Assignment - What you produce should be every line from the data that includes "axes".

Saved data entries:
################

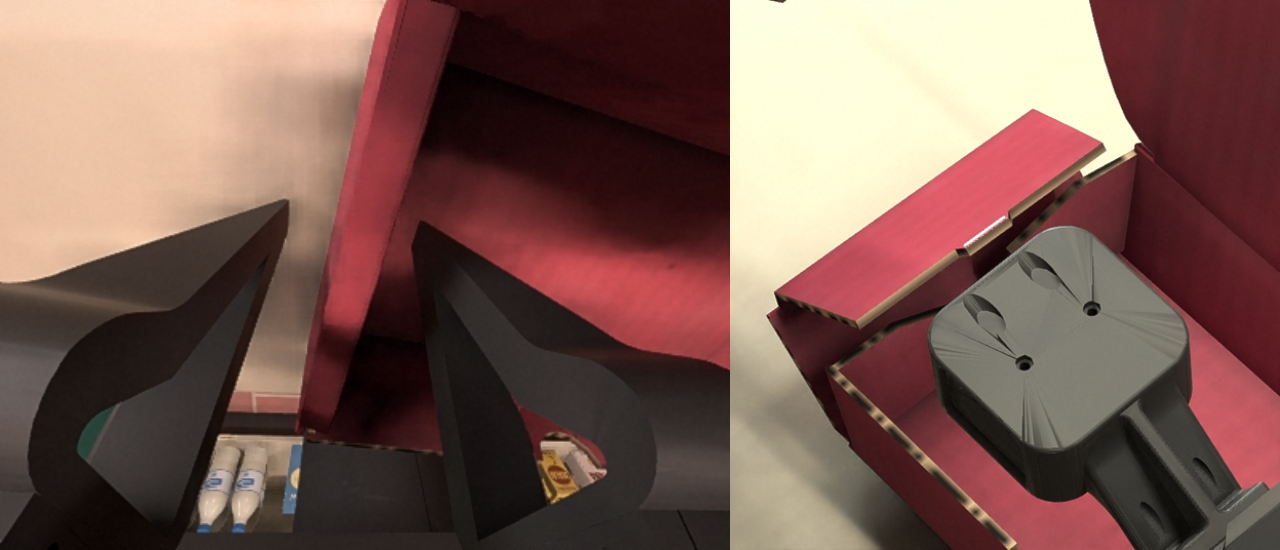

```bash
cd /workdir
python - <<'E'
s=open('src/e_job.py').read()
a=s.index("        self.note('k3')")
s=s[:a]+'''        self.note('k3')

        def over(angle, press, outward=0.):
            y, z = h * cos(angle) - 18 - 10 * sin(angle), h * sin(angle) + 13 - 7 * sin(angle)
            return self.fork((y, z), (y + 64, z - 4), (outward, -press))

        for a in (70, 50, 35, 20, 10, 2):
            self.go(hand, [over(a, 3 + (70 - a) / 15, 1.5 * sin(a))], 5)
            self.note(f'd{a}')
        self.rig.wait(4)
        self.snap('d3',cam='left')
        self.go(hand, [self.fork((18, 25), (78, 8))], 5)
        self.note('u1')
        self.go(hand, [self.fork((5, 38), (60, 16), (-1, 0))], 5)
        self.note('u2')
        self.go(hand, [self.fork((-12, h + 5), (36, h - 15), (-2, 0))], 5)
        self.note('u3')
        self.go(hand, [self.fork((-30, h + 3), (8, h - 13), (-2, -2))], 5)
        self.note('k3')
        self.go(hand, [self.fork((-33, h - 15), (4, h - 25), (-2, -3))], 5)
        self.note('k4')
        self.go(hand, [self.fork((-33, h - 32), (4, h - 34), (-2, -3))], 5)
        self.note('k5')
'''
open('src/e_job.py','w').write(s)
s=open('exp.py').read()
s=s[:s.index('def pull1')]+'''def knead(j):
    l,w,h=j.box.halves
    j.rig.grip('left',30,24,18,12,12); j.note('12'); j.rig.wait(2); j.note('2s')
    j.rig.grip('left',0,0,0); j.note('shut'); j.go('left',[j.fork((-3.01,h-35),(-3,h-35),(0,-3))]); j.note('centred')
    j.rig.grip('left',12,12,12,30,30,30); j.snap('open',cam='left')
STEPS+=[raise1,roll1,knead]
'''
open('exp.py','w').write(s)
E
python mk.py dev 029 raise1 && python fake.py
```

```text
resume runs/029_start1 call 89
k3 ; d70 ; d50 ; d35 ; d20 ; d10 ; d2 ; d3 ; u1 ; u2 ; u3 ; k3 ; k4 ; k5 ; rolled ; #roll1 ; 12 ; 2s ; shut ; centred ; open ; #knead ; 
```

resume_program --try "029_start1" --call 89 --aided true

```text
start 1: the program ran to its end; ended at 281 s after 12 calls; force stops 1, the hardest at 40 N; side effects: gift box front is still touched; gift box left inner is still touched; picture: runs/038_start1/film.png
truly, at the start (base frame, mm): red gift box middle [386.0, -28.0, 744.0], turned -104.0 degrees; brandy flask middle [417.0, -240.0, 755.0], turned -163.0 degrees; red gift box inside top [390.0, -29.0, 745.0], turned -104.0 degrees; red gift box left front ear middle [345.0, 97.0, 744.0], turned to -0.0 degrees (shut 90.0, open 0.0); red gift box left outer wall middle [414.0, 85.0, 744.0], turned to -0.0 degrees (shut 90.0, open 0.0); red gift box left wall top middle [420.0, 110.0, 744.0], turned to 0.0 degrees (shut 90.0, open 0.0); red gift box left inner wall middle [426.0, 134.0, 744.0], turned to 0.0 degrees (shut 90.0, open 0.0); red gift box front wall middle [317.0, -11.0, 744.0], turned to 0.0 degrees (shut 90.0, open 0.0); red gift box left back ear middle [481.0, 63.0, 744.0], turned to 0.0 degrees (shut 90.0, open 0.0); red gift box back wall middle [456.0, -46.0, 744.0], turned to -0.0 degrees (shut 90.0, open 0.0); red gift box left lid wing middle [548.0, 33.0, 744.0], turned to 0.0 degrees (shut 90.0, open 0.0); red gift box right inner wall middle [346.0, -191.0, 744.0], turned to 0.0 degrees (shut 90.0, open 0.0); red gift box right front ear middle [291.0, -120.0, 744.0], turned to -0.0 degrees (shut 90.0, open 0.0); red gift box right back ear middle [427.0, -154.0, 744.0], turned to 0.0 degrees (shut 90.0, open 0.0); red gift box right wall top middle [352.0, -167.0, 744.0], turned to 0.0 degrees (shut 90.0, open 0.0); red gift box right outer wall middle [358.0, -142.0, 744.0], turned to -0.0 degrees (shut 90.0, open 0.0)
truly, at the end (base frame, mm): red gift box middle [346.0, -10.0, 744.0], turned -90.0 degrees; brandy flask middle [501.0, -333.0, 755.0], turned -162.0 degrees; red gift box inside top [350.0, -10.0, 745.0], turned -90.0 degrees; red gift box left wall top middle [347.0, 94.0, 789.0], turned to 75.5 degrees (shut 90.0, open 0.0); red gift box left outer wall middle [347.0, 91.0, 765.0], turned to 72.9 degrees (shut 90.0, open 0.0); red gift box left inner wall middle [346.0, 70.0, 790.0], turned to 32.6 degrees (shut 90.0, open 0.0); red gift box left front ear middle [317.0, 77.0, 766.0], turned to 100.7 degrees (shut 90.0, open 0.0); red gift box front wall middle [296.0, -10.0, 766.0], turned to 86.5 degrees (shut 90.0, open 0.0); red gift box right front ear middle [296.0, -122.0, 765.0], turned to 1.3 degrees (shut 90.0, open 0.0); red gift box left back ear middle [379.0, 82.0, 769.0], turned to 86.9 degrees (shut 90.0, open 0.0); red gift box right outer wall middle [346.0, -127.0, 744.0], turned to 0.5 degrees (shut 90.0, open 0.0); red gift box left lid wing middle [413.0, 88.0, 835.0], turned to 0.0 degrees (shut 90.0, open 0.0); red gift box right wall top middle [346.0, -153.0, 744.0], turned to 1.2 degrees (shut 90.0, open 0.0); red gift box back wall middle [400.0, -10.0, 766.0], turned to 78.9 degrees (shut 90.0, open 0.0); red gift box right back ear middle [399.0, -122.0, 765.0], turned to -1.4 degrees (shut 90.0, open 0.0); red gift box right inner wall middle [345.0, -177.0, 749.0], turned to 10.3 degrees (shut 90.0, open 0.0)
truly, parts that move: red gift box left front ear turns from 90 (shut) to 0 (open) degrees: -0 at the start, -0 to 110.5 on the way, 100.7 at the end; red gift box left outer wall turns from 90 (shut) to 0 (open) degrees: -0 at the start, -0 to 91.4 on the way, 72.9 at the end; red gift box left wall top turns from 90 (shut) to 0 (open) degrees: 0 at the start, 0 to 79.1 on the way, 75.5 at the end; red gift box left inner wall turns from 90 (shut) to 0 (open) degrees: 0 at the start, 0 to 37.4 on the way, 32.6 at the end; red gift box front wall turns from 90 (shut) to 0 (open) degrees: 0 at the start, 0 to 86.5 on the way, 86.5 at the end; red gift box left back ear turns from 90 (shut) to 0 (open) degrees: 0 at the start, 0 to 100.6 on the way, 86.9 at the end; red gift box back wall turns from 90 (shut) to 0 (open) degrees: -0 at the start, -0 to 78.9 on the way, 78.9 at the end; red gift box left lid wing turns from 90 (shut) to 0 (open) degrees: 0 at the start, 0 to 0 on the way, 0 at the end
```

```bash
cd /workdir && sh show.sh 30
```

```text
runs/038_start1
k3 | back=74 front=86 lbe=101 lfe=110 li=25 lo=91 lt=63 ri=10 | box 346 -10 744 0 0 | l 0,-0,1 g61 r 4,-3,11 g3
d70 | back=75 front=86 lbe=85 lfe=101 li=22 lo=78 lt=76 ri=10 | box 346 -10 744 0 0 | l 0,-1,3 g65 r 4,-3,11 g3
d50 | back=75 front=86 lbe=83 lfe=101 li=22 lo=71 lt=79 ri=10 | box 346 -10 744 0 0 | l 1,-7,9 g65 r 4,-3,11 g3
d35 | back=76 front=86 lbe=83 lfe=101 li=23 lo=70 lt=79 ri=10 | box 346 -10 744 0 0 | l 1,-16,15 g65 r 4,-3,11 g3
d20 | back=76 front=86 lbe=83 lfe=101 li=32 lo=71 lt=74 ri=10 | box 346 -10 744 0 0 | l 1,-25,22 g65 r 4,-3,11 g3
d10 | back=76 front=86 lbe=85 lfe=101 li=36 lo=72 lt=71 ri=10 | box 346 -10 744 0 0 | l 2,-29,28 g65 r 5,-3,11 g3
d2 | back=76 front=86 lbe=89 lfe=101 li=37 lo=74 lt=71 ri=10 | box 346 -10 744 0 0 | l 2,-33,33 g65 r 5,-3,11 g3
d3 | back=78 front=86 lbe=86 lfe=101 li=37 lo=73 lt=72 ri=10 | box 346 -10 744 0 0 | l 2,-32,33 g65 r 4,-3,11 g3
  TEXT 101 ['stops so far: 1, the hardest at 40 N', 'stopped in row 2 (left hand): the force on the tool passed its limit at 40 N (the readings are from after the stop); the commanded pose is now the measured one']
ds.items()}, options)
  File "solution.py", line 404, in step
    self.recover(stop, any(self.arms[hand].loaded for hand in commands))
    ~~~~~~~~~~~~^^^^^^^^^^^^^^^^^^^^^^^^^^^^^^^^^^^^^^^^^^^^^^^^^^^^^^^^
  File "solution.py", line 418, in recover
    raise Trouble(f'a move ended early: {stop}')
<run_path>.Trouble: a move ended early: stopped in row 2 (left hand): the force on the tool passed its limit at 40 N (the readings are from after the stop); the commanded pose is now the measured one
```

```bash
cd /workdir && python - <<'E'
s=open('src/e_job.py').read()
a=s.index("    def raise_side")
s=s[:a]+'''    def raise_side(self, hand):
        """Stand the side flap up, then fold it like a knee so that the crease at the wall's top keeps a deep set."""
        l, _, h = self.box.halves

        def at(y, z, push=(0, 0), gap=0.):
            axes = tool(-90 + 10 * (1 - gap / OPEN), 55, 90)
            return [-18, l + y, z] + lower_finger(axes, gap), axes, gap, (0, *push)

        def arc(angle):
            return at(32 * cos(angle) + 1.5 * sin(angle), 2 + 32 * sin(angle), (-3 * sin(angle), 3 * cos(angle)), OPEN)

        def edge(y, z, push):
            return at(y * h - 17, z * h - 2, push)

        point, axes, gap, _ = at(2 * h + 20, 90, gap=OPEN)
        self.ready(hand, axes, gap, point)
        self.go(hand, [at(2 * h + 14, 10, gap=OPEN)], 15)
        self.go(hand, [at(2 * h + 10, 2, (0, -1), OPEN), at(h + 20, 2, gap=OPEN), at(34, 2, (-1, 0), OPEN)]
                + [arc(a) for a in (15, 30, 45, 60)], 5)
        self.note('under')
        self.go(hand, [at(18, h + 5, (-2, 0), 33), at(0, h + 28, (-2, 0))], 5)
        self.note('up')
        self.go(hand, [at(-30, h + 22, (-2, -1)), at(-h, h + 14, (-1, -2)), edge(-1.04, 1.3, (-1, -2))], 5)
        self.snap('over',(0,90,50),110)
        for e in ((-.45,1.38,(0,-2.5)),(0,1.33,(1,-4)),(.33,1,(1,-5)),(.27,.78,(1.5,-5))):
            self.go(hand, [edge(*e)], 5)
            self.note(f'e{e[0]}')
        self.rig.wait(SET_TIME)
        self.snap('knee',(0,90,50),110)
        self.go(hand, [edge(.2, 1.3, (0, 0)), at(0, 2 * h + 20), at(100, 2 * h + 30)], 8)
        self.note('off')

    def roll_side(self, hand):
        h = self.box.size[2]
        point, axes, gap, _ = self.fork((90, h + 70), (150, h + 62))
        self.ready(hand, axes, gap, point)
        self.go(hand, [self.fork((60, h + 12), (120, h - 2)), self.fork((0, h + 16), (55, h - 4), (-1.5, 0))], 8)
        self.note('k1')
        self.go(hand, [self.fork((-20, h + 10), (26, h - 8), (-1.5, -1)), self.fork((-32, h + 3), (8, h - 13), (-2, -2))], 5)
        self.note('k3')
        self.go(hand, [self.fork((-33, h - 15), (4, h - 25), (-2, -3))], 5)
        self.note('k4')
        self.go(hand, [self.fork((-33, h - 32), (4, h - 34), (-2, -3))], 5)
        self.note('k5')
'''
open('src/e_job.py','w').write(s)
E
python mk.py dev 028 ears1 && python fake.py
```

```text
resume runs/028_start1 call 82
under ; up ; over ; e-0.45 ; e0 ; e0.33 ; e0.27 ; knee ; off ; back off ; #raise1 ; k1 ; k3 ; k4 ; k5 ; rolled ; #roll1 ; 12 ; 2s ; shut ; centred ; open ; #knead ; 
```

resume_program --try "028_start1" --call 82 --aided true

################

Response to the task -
            axes = tool(-90 + 10 * (1 - gap / OPEN), 55, 90)
            return [-18, l + y, z] + lower_finger(axes, gap), axes, gap, (0, *push)
        point, axes, gap, _ = at(2 * h + 20, 90, gap=OPEN)
        self.ready(hand, axes, gap, point)
        point, axes, gap, _ = self.fork((90, h + 70), (150, h + 62))
        self.ready(hand, axes, gap, point)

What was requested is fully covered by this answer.